Peter W. Morreale wrote:
> On Wed, 2010-04-07 at 20:25 -0700, Darren Hart wrote:
>> Thomas Gleixner wrote:
>>> On Wed, 7 Apr 2010, Darren Hart wrote:
>>>> Thomas Gleixner wrote:

>>>>> 	   if ((curval & FUTEX_TID_MASK) != ownertid) {
>>>>> 	      ownertid = curval & FUTEX_TID_MASK;
>>>>> 	      owner = update_owner(ownertid);
>>>>> 	   }
>>>> Hrm... at this point the owner has changed... so we should break and go
>>>> to sleep, not update the owner and start spinning again. The
>>>> futex_spin_on_owner() will detect this and abort, so I'm not seeing the
>>>> purpose of the above if() block.
>>> Why ? If the owner has changed and the new owner is running on another
>>> cpu then why not spin further ?
>> That's an interesting question, and I'm not sure what the right answer 
>> is. The current approach of the adaptive spinning in the kernel is to 
>> spin until the owner changes or deschedules, then stop and block. The 
>> idea is that if you didn't get the lock before the owner changed, you 
>> aren't going to get it in a very short period of time (you have at least 
>> an entire critical section to wait through plus whatever time you've 
>> already spent spinning). However, blocking just so another task can spin 
>> doesn't really make sense either, and makes the lock less fair than it 
>> could otherwise be.
> 
> Not only less fair, but potentially could cause starvation, no?  Perhaps
> you could see this if you changed your model to allow all contended
> tasks to spin instead of just one.  

Agreed, and V5 (just posted) does just that.

> 
> If a spinning task blocks because of an owner change, and a new task
> enters and starts spinning directly after the owner change, at what
> point does the original task get woken up?

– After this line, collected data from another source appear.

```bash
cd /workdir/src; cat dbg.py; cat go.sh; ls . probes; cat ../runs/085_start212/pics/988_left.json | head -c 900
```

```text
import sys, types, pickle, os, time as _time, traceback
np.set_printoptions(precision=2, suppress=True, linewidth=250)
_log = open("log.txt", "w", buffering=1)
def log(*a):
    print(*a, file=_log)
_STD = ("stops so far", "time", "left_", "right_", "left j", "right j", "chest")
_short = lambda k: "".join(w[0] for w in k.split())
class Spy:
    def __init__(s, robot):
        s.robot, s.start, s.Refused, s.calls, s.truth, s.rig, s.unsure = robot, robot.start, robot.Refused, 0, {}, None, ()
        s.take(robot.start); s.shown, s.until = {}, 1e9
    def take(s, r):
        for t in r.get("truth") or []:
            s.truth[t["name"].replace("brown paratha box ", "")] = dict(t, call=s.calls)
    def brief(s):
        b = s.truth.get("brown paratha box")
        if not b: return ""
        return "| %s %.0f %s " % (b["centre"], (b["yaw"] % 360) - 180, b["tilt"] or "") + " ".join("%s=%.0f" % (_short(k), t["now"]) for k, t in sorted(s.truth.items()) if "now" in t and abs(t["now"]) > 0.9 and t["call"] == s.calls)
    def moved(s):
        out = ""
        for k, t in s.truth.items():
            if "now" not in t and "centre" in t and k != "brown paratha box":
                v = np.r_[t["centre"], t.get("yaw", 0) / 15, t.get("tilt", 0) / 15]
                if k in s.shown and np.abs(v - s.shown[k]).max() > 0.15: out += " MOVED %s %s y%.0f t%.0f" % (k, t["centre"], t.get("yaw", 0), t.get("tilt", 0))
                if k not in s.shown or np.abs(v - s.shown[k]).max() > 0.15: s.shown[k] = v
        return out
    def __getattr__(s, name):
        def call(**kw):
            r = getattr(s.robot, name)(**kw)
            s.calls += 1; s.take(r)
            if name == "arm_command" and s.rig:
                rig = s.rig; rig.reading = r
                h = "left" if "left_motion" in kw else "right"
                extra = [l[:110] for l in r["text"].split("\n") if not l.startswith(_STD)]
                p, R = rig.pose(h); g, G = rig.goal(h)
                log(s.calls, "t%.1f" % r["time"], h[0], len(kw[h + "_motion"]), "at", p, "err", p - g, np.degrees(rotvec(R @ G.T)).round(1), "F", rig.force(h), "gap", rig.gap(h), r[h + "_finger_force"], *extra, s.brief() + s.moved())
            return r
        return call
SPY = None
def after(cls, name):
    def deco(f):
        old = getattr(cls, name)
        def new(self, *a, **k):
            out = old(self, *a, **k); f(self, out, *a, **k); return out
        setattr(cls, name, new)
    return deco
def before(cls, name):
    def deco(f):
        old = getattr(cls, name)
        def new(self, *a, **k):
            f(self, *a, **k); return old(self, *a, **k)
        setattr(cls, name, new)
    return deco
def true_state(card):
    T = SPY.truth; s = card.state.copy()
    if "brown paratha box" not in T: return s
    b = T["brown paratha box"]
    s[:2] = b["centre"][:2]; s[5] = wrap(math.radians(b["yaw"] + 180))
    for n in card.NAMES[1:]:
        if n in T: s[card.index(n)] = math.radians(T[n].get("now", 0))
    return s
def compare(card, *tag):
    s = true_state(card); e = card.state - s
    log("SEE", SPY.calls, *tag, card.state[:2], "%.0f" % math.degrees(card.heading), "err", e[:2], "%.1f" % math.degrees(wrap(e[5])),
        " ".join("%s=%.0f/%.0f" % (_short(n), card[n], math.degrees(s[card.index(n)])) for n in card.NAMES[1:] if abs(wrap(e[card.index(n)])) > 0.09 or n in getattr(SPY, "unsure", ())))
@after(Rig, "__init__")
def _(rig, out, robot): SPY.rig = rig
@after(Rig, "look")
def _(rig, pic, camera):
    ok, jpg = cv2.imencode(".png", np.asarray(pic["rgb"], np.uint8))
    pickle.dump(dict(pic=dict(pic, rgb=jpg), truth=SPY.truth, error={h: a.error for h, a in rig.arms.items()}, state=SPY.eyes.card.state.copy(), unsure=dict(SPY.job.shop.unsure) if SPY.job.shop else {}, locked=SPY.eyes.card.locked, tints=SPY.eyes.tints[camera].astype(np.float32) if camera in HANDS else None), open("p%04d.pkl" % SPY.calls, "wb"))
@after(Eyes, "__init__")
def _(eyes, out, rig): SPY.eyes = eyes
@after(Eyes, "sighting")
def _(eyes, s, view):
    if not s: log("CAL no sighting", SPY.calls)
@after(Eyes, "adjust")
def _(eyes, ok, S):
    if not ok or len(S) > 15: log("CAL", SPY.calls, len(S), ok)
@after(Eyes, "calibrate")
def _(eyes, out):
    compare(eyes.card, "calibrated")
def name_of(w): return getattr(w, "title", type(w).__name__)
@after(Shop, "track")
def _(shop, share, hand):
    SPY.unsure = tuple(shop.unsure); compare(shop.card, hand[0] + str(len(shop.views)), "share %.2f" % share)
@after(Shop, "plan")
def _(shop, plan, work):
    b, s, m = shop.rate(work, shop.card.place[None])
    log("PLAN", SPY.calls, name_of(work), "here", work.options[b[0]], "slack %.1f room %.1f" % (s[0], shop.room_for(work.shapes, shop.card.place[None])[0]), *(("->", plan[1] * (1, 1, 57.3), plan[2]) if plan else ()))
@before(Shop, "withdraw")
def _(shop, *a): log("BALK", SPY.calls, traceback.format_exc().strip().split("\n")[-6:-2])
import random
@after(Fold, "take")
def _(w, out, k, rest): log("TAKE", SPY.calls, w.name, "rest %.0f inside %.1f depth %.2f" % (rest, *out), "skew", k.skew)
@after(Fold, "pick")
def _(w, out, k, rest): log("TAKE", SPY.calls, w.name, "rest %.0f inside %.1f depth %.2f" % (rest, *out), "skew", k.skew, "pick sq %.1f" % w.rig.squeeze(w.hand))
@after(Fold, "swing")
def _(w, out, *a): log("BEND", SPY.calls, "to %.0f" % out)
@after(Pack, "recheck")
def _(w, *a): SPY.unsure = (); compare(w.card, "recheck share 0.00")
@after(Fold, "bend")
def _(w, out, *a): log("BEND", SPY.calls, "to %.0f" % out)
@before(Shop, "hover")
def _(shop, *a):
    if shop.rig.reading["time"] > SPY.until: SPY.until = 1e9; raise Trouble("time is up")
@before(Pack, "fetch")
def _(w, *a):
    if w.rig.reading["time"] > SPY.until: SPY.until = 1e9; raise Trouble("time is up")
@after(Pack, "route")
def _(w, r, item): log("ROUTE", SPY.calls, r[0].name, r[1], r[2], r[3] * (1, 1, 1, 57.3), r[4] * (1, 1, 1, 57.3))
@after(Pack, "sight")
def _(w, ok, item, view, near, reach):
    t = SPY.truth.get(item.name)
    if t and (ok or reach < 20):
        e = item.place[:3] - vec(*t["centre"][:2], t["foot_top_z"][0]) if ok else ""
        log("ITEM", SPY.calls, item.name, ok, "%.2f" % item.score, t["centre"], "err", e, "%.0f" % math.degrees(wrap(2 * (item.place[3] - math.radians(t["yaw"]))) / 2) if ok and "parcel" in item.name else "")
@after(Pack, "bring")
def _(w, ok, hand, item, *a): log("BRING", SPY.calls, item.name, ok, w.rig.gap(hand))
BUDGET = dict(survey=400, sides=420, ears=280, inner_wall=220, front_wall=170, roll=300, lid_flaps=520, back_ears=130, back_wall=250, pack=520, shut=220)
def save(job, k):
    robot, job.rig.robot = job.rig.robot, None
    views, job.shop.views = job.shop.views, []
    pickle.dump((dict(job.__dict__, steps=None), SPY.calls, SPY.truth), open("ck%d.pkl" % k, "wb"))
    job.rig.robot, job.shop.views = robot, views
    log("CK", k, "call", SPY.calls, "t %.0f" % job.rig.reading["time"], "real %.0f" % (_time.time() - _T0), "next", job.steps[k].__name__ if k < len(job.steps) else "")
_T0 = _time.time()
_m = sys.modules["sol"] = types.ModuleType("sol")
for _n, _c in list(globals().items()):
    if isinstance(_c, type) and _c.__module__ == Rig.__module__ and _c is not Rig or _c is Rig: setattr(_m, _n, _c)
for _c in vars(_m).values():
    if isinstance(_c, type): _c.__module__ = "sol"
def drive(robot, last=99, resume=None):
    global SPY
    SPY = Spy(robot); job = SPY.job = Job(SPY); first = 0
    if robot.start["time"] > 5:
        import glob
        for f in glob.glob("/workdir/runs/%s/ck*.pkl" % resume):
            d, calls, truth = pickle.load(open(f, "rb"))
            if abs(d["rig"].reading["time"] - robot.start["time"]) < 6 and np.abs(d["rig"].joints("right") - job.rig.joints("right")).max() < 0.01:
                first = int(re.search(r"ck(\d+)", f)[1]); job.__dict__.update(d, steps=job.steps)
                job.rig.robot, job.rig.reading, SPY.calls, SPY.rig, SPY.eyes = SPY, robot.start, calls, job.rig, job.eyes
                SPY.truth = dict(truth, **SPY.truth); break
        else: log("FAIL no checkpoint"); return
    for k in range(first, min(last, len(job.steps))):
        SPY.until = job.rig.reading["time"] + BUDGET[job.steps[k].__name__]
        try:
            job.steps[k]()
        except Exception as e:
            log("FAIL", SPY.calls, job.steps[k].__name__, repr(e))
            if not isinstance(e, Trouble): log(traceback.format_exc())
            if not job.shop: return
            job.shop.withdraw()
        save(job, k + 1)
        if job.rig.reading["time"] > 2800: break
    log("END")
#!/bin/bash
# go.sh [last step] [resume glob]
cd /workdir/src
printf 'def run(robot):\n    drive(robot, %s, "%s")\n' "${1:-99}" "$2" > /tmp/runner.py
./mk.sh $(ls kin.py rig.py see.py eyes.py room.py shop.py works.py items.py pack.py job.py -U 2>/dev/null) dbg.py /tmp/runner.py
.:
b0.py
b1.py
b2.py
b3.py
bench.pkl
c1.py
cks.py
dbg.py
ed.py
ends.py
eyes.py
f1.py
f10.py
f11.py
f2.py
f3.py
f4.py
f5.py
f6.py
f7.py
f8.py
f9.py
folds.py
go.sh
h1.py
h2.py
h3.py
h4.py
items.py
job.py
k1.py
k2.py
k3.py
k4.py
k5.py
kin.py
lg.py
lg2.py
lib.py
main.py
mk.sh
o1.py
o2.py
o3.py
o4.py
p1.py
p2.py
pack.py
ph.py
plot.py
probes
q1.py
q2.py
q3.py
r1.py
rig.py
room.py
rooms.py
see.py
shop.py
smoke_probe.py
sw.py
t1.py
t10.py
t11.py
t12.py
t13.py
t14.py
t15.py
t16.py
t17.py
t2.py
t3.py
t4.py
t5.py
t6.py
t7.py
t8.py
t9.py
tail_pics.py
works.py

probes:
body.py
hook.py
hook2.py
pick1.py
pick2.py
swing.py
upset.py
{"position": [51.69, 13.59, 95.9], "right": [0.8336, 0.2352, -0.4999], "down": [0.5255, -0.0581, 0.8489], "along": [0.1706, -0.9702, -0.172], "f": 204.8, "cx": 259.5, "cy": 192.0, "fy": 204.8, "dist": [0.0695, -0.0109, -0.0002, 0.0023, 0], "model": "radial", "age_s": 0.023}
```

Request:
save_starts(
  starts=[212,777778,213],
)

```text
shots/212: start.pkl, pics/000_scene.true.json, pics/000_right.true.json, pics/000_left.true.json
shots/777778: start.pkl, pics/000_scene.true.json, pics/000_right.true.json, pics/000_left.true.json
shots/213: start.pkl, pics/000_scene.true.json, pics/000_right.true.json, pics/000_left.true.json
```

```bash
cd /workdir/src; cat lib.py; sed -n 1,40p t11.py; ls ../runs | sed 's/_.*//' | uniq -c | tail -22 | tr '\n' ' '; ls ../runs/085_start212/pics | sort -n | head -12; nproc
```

At the time of unlock the owner will have to call FUTEX_WAKE. This task 
will wake and attempt to acquire the lock - it will lose races with 
aclready running contenders. Lock stealing, adaptive spinning, etc are 
all going to lead to less fair locks in exchange for throughput.

>  Its likely that the new
> spinner will get the resource next, no?  Rinse/repeat with another task
> and the original spinner is starved.  
> 
> (Or am I missing something?  My understanding was that unfairness was
> built-in to this algo... If so, then the above is a possibility, right?)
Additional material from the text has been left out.